Advanced Configuration
ID Generator for large-scale operations:
from nemo_curator.stages.deduplication.id_generator import (
create_id_generator_actor,
write_id_generator_to_disk,
kill_id_generator_actor
)
create_id_generator_actor()
id_generator_path = "semantic_id_generator.json"

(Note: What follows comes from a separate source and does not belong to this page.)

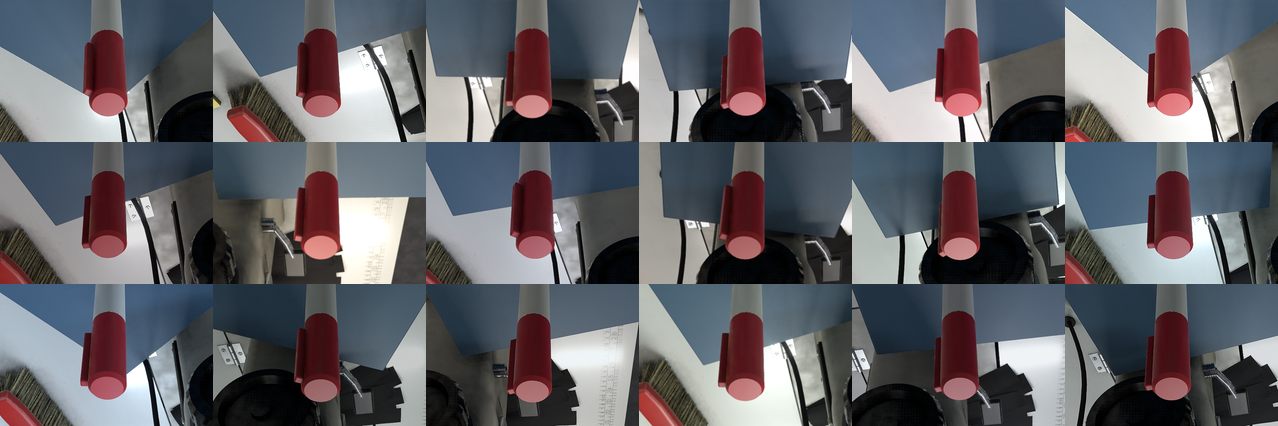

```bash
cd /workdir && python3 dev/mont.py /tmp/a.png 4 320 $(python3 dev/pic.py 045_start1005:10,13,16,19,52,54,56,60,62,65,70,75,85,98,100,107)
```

write_id_generator_to_disk(id_generator_path)
kill_id_generator_actor()
# Use persisted ID generator in removal workflow
removal_workflow = TextDuplicatesRemovalWorkflow(
input_path=input_path,
ids_to_remove_path=duplicates_path,
output_path=output_path,
id_generator_path=id_generator_path,
input_files_per_partition=1, # Match partitioning as embedding generation
# ... other parameters
)
Critical requirements:
Use the same input configuration (file paths, partitioning) across all stages
ID consistency maintained by hashing filenames in each task
Mismatched partitioning causes ID lookup failures
Ray backend configuration:
from nemo_curator.core.client import RayClient
client = RayClient(
num_cpus=64, # Adjust based on available cores
num_gpus=4 # Should be roughly 2x the memory of embeddings
)
client.start()
try:
workflow = TextSemanticDeduplicationWorkflow(
input_path=input_path,
output_path=output_path,
cache_path=cache_path,
# ... other parameters
)
results = workflow.run()
finally:
client.stop()
Provides distributed processing, memory management, and fault tolerance.